Jouer une vraie personne à l’écran d’une manière qui ne ressemble pas à une imitation superficielle est difficile. (En parlant de ça : bonne chance à le casting de “Beatles – Un événement cinématographique de quatre films” à éviter ces inévitables comparaisons avec les versions caricaturales des Fab Four dans “Walk Hard: The Dewey Cox Story”.) Mais dépeindre une personne réelle qui joue constamment sa propre performance est encore plus difficile. C’est donc à son honneur qu’Ethan Hawke ait fait cela sans transpirer dans “Blue Moon”, la dernière équipe de l’acteur avec le réalisateur Richard Linklater et un drame d’histoire vraie de 2025 applaudi à juste titre qui, espérons-le, attirera plus d’attention maintenant qu’il est diffusé sur Netflix. (Le score de 91 % des critiques du film sur Tomates pourries ne devrait qu’aider sa cause.)

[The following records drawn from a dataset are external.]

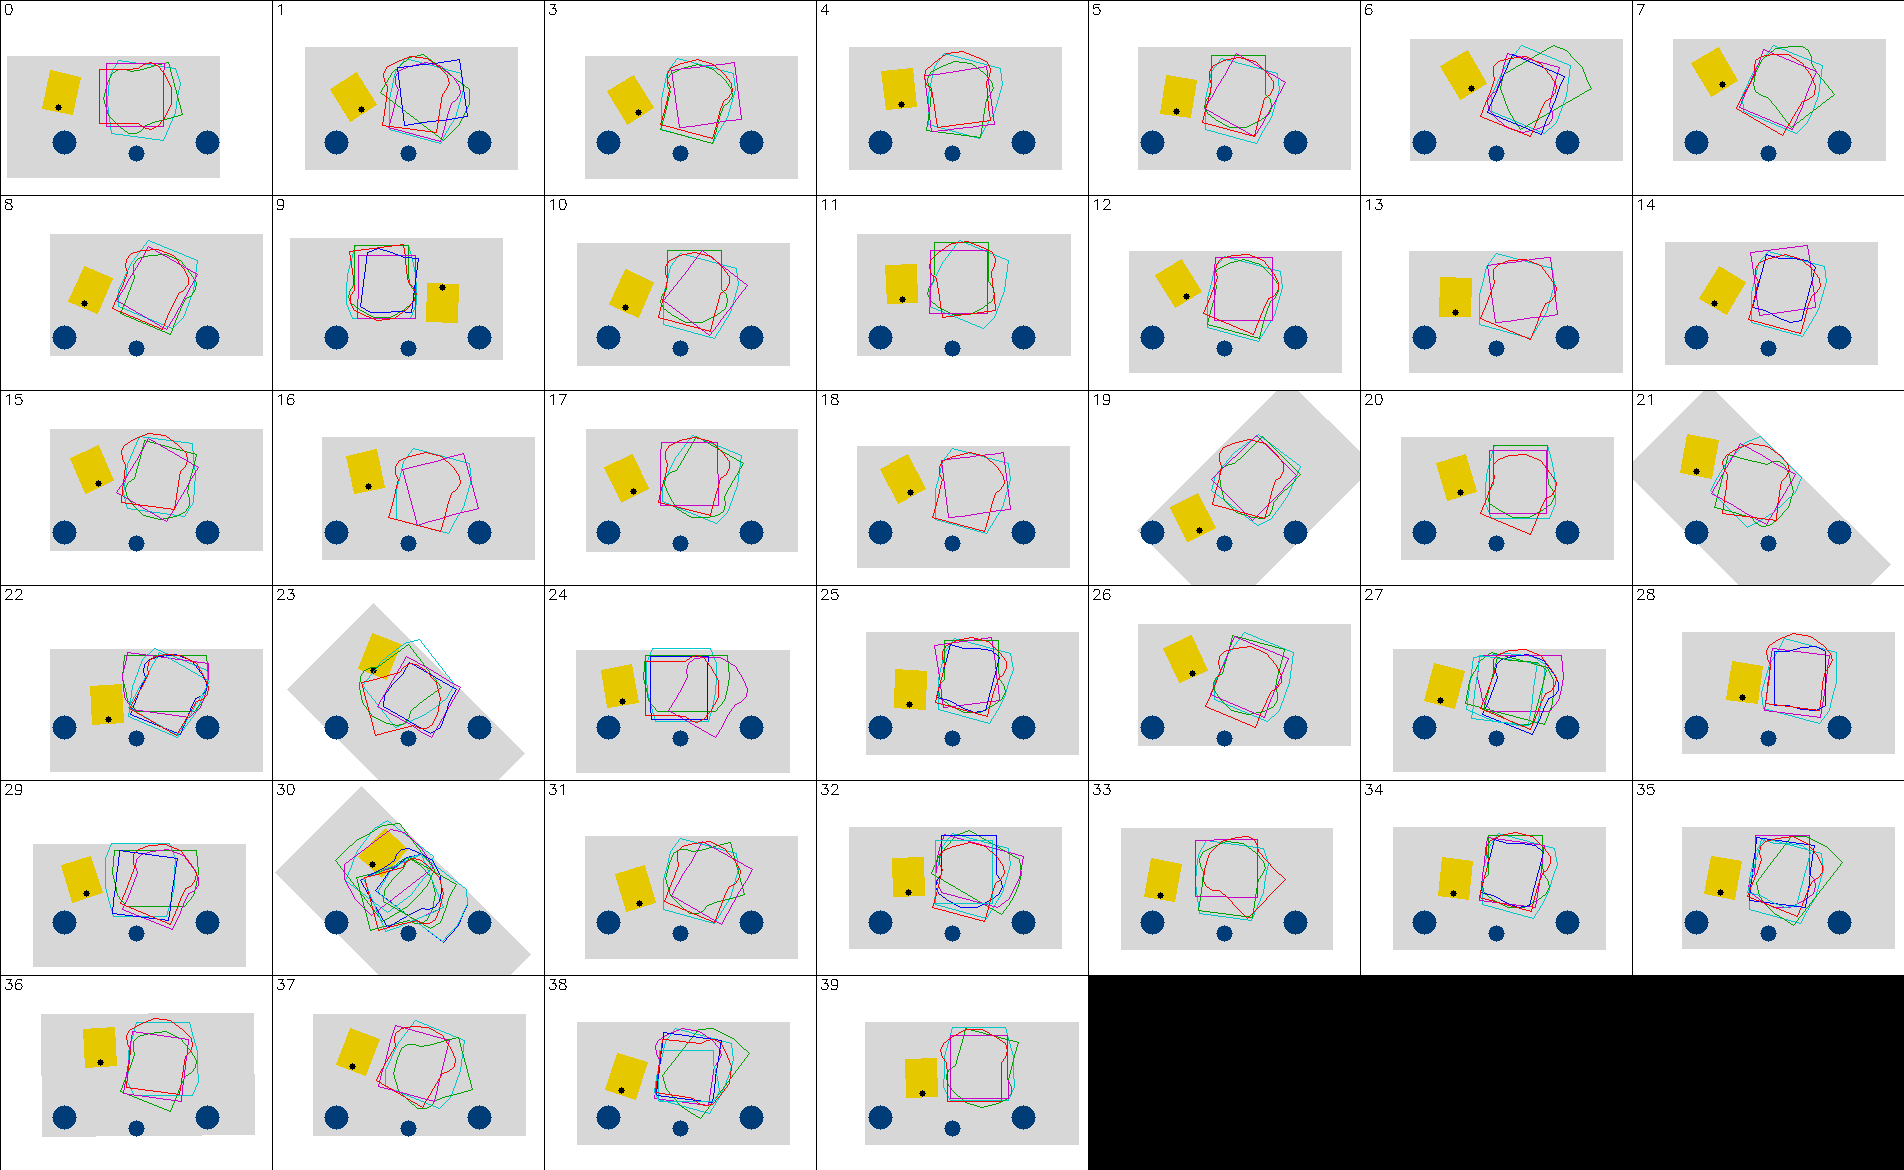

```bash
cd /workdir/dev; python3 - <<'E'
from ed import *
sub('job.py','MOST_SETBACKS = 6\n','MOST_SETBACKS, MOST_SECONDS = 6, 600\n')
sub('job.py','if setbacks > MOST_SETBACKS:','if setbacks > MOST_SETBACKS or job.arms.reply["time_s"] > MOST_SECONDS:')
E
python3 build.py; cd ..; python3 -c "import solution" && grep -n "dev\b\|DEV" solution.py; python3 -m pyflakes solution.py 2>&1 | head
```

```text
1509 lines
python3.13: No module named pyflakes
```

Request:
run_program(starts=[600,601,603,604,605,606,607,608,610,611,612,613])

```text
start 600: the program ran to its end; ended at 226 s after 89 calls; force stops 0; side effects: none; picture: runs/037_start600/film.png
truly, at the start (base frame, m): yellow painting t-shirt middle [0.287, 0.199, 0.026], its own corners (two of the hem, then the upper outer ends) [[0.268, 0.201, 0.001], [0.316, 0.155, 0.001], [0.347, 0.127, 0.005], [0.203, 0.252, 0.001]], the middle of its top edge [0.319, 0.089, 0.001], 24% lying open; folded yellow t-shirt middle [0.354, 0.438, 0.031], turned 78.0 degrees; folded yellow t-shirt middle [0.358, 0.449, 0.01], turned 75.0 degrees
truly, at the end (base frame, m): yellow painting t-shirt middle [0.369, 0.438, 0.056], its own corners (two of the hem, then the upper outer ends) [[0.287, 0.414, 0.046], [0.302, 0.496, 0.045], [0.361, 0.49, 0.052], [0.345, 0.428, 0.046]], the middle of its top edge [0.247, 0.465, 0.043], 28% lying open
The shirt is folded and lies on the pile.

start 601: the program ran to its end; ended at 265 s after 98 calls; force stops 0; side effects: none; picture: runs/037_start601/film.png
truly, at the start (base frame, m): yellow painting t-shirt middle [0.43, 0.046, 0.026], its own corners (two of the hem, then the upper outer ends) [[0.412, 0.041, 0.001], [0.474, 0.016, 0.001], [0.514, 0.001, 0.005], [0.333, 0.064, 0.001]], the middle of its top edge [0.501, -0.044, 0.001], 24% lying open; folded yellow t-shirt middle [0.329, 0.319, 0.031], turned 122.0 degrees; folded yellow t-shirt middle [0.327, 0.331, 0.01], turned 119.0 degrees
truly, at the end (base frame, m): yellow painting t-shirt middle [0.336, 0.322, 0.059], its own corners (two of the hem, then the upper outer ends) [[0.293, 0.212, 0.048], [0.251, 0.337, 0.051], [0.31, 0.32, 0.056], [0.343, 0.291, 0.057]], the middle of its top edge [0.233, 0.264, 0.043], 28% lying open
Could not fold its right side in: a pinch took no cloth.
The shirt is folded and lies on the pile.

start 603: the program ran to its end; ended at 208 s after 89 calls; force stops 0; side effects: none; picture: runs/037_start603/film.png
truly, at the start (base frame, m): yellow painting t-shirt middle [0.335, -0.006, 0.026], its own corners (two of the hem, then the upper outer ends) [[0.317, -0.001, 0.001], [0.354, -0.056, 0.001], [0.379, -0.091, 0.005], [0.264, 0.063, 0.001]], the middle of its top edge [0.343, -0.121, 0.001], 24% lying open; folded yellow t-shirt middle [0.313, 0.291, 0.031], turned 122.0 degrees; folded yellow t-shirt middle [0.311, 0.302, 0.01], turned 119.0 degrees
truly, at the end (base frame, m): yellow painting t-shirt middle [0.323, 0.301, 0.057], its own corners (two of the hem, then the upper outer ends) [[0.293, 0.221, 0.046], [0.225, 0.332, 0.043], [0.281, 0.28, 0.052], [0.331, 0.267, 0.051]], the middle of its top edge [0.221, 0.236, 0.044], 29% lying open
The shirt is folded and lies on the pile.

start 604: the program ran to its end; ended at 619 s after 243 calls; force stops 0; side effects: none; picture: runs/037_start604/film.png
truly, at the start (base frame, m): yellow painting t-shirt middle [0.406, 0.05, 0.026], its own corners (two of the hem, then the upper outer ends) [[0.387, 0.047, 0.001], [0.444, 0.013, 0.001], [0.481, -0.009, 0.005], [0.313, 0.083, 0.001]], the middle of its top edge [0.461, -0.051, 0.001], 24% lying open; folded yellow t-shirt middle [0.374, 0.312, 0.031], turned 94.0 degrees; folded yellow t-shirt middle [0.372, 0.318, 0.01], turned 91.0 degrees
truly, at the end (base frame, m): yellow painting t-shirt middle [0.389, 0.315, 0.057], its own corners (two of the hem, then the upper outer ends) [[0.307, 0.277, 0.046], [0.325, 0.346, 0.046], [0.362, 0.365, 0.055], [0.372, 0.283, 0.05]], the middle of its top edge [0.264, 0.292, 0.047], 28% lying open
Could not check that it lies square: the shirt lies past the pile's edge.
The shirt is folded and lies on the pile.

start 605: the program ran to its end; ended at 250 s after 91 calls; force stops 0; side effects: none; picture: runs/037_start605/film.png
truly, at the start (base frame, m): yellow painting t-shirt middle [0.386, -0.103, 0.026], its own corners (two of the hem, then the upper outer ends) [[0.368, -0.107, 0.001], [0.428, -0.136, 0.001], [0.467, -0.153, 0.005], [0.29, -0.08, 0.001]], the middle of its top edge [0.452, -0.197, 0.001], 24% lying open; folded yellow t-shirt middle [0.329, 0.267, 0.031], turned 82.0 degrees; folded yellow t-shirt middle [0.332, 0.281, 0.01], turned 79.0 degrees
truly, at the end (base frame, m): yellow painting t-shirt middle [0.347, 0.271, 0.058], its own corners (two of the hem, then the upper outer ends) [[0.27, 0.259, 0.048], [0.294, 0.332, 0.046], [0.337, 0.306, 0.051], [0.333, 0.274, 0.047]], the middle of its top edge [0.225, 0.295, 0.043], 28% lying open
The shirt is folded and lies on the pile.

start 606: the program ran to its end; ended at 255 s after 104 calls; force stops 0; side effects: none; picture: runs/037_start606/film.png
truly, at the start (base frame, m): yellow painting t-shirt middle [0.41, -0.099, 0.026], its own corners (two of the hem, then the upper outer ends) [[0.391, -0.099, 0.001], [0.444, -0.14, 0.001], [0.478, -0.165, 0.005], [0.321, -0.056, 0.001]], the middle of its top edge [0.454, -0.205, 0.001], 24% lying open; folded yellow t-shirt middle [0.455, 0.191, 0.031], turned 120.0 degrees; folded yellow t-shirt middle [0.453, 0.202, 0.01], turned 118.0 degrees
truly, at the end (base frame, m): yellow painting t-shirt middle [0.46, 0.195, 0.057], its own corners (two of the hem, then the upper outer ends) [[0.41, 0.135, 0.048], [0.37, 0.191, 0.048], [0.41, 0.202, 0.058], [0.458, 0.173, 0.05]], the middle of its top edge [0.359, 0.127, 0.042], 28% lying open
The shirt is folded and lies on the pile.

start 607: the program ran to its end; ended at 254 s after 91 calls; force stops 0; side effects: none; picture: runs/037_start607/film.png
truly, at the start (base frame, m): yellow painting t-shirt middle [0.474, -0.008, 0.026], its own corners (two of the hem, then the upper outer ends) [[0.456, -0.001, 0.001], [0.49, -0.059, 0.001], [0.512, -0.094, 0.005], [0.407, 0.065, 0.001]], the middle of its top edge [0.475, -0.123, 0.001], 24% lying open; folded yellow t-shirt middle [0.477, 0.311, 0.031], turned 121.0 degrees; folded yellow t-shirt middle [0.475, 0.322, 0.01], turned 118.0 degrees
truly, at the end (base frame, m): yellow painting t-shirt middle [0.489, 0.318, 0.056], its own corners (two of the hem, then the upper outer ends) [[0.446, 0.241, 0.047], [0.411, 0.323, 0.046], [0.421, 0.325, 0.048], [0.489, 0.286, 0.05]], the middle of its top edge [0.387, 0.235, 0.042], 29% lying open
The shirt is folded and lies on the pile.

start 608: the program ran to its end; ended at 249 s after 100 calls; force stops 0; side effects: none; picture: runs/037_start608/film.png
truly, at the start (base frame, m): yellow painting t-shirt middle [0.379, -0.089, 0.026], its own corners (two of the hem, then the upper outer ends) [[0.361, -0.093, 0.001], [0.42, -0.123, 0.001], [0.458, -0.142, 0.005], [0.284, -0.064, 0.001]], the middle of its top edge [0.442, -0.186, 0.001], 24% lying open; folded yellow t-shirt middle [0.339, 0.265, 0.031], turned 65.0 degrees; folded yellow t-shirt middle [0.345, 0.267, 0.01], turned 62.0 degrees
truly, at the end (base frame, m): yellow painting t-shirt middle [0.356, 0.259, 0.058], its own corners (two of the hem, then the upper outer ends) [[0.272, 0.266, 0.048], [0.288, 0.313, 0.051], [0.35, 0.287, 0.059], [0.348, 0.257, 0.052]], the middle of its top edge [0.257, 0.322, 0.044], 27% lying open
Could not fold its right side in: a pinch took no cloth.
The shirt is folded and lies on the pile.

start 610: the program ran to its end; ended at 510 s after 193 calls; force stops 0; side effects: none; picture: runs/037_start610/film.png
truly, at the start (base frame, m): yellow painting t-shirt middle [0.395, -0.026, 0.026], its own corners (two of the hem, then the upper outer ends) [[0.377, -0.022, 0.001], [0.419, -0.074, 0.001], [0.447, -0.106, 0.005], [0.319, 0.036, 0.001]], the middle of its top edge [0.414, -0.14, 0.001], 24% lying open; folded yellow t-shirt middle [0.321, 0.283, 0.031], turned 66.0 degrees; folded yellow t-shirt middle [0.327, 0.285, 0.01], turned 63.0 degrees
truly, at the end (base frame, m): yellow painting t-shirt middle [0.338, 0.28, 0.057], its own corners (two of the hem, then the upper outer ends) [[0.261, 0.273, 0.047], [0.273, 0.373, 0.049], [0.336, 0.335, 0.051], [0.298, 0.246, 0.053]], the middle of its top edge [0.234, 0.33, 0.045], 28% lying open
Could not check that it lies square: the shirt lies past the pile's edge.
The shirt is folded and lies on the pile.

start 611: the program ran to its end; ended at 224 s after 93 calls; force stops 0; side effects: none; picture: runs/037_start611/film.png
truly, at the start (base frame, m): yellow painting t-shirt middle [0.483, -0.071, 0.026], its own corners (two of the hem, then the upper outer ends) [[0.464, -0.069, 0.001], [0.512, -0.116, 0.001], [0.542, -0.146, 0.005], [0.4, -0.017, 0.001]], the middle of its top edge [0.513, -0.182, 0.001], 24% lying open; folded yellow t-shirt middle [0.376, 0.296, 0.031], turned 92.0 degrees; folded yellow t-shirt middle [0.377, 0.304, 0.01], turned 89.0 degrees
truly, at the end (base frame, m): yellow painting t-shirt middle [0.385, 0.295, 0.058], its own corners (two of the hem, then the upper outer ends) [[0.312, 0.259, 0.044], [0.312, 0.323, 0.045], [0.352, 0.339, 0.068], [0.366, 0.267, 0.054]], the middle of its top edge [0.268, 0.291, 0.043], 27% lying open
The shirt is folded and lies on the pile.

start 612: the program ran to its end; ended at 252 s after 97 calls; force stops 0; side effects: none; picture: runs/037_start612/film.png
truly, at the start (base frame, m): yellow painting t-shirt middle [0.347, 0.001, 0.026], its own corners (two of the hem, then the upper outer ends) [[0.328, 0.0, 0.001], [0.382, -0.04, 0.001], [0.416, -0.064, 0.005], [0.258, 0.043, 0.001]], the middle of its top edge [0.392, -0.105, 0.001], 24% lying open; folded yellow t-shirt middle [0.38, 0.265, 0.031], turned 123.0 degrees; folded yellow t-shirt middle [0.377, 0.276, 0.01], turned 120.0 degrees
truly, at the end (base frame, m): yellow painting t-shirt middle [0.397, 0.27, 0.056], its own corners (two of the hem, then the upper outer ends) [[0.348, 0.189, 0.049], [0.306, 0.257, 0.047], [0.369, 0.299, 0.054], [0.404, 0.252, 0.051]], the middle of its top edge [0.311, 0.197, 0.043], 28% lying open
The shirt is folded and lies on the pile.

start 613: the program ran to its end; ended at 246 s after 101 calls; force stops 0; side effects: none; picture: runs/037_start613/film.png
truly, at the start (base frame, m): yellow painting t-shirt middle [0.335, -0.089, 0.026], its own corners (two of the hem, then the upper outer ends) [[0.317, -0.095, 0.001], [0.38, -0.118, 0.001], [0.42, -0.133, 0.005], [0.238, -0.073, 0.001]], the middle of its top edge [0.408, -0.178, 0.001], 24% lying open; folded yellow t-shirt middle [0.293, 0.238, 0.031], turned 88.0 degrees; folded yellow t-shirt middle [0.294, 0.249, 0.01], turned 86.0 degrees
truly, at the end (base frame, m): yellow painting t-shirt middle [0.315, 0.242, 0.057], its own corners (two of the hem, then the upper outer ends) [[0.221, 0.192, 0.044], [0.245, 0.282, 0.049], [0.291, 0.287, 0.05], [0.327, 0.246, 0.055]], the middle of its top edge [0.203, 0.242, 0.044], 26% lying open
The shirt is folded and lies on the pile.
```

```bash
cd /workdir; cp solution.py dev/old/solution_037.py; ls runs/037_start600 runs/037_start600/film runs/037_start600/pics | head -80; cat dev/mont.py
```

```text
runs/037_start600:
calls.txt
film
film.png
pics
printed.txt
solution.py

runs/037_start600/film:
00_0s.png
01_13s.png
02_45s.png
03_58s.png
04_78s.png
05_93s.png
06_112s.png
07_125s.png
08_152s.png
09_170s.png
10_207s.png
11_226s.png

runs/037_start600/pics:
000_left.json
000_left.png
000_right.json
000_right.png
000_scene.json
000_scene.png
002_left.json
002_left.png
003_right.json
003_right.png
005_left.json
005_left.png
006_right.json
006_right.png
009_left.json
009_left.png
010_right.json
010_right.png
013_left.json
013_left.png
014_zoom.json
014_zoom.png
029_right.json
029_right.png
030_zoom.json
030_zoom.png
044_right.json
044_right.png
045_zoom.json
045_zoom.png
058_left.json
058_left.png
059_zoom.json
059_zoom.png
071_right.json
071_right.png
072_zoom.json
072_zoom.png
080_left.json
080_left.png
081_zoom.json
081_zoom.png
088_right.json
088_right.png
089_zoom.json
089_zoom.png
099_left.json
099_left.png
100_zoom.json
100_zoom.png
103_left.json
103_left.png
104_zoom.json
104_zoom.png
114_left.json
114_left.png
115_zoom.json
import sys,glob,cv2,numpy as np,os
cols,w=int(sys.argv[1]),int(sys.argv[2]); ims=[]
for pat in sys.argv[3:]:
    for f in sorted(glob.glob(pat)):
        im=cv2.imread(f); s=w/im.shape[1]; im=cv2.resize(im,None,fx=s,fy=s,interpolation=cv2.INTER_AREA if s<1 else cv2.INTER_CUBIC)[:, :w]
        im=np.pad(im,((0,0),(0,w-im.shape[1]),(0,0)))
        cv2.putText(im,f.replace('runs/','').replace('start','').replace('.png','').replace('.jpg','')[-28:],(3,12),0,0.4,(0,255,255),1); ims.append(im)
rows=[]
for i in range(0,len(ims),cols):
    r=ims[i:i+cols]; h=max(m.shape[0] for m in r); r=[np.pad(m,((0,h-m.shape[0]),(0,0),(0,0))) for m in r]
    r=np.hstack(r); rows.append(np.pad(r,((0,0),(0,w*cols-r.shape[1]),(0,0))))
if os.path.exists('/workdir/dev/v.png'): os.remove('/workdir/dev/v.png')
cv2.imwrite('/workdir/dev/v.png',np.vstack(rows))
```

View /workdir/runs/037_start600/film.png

Écrit par Robert Kaplow (qui, avec Hawke, a obtenu un Oscar pour ses efforts sur le film), “Blue Moon” est centré sur Lorenz Hart (Hawke), le légendaire parolier américain dont les nombreuses grandes œuvres incluent la chanson titulaire (une chanson que j’associerai personnellement toujours aux souris gazouillantes du film “Babe” – désolé, M. Hart, mais aucun de nous ne peut vraiment choisir son héritage). Comme de nombreuses fonctionnalités de Linklater, sa trilogie cinématographique “Before” et celle de Hawke sont inclusesl’histoire se déroule ici dans une fenêtre de temps limitée et se compose en grande partie de personnes discutant. Leur principal sujet de discussion ? La nouvelle comédie musicale époustouflante qui a été écrite par l’ancien partenaire créatif de Hart depuis 20 ans, Richard Rodgers (Andrew Scott), et qui vient tout juste d’ouvrir le soir même où la majeure partie du film se déroule en 1943… un spectacle du nom de ” Oklahoma ! ”
Oui, comme vous l’avez sans doute compris, nous parlons de la même renommée de Rodgers et de Rodgers & Hammerstein. Faut-il s’étonner que Hart soit en désordre ?
Blue Moon est une vitrine mélancolique pour Ethan Hawke et ses co-stars
Lorenz Hart était peut-être une personne réelle, mais comme le décrit Ethan Hawke dans “Blue Moon”, il est votre protagoniste typique de Richard Linklater (et c’est un compliment). Exemple concret : dans les rares moments où Hart ne bavarde pas poétiquement sur l’art, la vie et le sexe, vous pouvez voir l’angoisse et le désir qu’il ne parvient désespérément pas à retenir bouillonner derrière ses yeux. C’est un individu étrange, petit et refoulé qui ne peut s’empêcher de projeter une énergie individuelle étrange, courte et réprimée (peu importe à quel point il insiste sur le fait que ce n’est pas lui), et même si le film n’a pas révélé son destin tragique dans ses premières minutes, on pourrait facilement (et malheureusement) le discerner à la façon dont Hart se comporte au bar où se déroule une grande partie de l’action.
Comme Rodgers, Andrew Scott fait beaucoup avec très peu ; il est un cocktail de révérence souriante et de ressentiment à peine caché lorsqu’il parle à son ex brillant et exaspérant. Pendant ce temps, Margaret Qualley est tout aussi superbe qu’Elizabeth Weiland (la jeune femme séduisante et libérée et créatrice en herbe dont Hart s’est rapproché), et Linklater se contente de laisser ses acteurs tenir également la vedette, car sa mise en scène est pour la plupart invisible. Le film présente quelques problèmes techniques mineurs car il utilise une perspective forcée et d’autres astuces pratiques pour rendre Hawke aussi petit que le vrai Hart (ce qui conduit à un travail de caméra légèrement disgracieux), mais c’est un petit problème pour ce qui est par ailleurs un film réfléchi et mélancolique sur un artiste troublé laissé derrière par l’histoire.
Sur une note plus légère : gardez les yeux ouverts pour un œuf de Pâques “Stuart Little” (?) aléatoire ici, puis lisez le livre lui-même plus tard. Tu ne regarderas jamais l’adaptation écrite par M. Night Shyamalan de cette histoire de la même manière.